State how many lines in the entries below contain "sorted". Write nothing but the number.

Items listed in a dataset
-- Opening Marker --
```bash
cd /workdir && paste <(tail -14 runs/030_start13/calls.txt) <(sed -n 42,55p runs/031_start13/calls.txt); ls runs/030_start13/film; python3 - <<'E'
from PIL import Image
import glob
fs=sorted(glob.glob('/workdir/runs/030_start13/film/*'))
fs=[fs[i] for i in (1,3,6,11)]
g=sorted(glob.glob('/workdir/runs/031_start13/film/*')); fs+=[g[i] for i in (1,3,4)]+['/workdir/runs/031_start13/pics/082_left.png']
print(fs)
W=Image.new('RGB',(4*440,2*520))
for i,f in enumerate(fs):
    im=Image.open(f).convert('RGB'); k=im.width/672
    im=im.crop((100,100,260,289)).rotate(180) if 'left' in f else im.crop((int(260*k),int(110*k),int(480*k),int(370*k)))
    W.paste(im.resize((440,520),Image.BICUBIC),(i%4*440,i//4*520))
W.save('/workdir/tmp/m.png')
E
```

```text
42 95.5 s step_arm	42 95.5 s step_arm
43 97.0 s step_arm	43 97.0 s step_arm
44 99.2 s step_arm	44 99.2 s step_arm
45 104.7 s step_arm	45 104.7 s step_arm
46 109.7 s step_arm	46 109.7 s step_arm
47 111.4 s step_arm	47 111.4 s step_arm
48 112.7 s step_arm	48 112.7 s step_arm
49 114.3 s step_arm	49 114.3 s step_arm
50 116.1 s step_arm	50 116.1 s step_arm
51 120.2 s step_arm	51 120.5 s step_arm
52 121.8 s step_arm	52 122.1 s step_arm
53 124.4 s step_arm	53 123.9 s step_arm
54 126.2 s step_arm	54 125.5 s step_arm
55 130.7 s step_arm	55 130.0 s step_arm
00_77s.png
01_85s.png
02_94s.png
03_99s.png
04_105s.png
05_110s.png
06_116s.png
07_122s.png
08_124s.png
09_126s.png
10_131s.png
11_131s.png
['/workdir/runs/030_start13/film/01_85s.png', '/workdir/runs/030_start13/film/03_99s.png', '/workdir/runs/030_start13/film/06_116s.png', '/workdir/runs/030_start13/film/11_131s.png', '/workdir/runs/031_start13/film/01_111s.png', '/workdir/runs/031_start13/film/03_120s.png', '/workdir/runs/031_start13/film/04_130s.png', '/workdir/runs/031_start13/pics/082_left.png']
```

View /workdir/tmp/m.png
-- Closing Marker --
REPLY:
2